Fällt aus dem Rahmen: Dürkopp KD 8/15 PS von 1908

Wer sich für Vorkriegswagen begeistern kann, muss schon zwangsläufig auch ein Liebhaber des Exzentrischen sein – vor allem in der automobilen Frühzeit gab es unzählige Kreationen, die aus dem Rahmen fielen.

Das nehmen aber oft erst wir Nachgeborenen mit dem Abstand von Jahrzehnten wahr.

Denn was sich von den konkurrierenden Antriebskonzepten, Produktionsverfahren und Ausstattungsvarianten durchsetzen würde, war ja damals ebensowenig gewiss wie das heute ist – auch wenn die derzeit mal wieder im Aufwind befindlichen Planwirtschaftler es mit ihrer erträumten Elektro-Monokultur besser zu wissen meinen.

Doch manches fiel schon vor weit über 100 Jahren so aus dem Rahmen, dass es auch den damaligen Zeitgenossen aufgefallen sein und als kaum zukunftsfähig erschienen sein muss.

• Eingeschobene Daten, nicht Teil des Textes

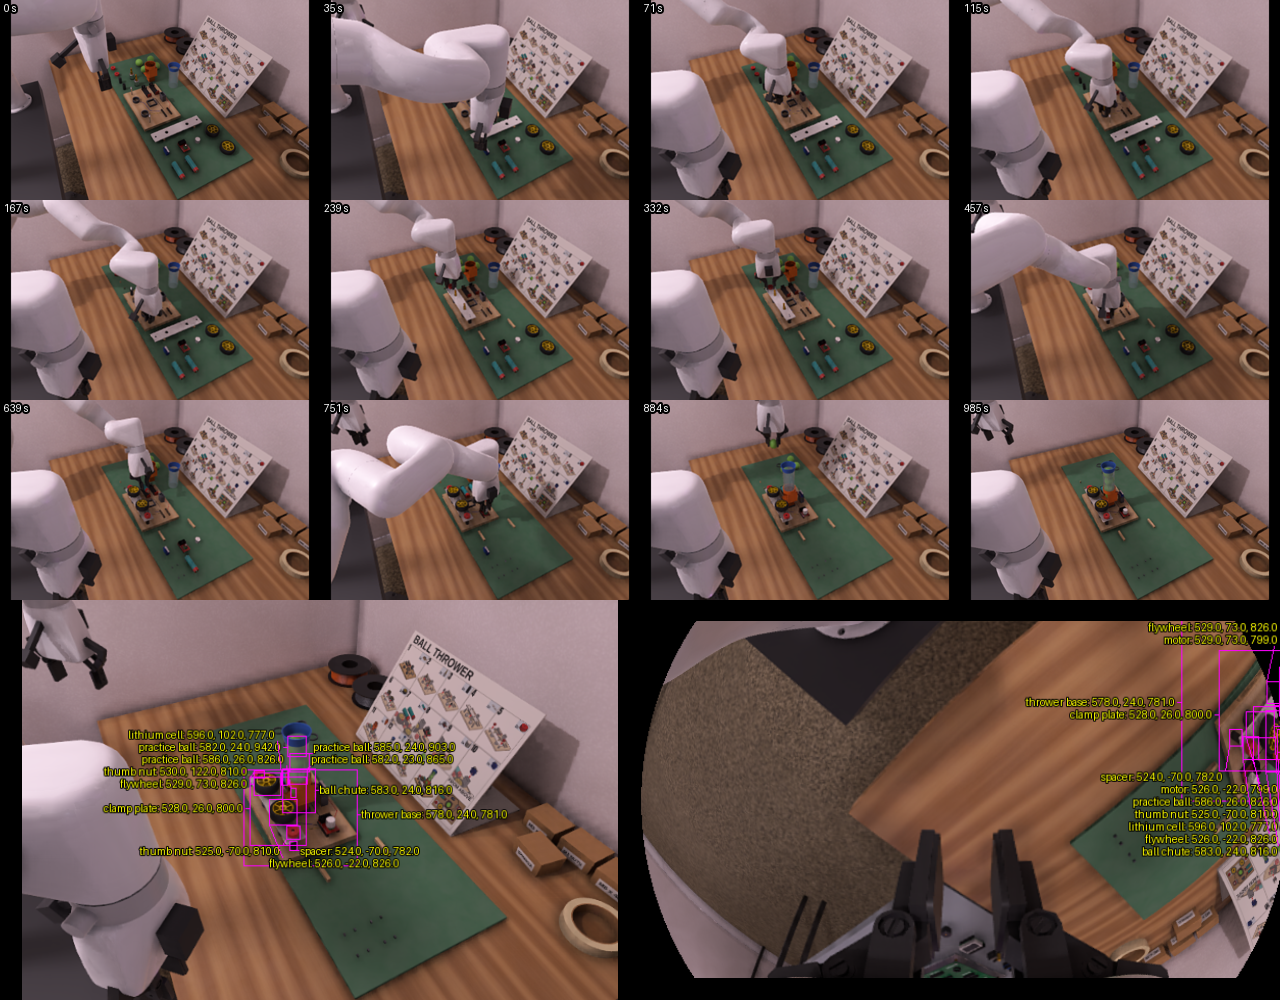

Ein hübsches Beispiel dafür findet sich auf der Aufnahme, die ich heute vorstellen darf. Ich verdanke sie meinem Leser und Sammlerkollegen Matthias Schmidt aus Dresden:

Dürkopp Coupé, vermutlich Typ KD 8/15 PS ab 1908; Originalfoto: Sammlung Matthias Schmidt (Dresden)

So fremdartig dieses Coupé auf den ersten Blick auch anmuten will, haben wir es doch mit einem vollkommen konventionellen Automobil zu tun – jedenfalls auf den ersten Blick.

In Anlehnung an die bis in die Antike zurückreichende Kutschbautradition saß hier der Wagenlenker noch außen vor dem Passagierabteil, das zwei Personen Platz bot.

Grundsätzlich lässt sich dieser Wagentyp als Coupé ansprechen, aber man könnte ihn aufgrund des am Heck niederlegbaren Verdecks ebenso als Landaulet bezeichnen.

Interessanter als solche Wortklaubereien ist freilich die Frage, um was für einen Wagen es sich überhaupt handelt – also wer der Hersteller war und welcher Typ zu sehen ist.

Ich muss gestehen, dass ich wohl nicht darauf gekommen wäre, fände sich nicht auf der Rückseite des Originalabzugs der Hinweis auf die Bielefelder Marke “Dürkopp”:

Jetzt galt es “nur” noch Baujahr und Typ in Erfahrung zu bringen. Dem stand freilich die Tatsache entgegen, dass es keine umfassende Literatur zur Automobilfabrikation des für seine Nähmaschinen und Fahrräder bekannten Herstellers gibt.

Das ist schwer zu begreifen, gehörte Dürkopp doch zu den frühesten deutschen Autobauern (ab 1898) und fertigte bis 1927 ausgezeichnete Wagen, auch im gehobenen Segment, von denen sich jede Menge Dokumente erhalten haben.

Bloß bislang fand sich niemand, der eine zumindest vorläufige Dokumentation der Dürkopp-PKWs angehen würde – an mangelndem Material kann es nicht liegen.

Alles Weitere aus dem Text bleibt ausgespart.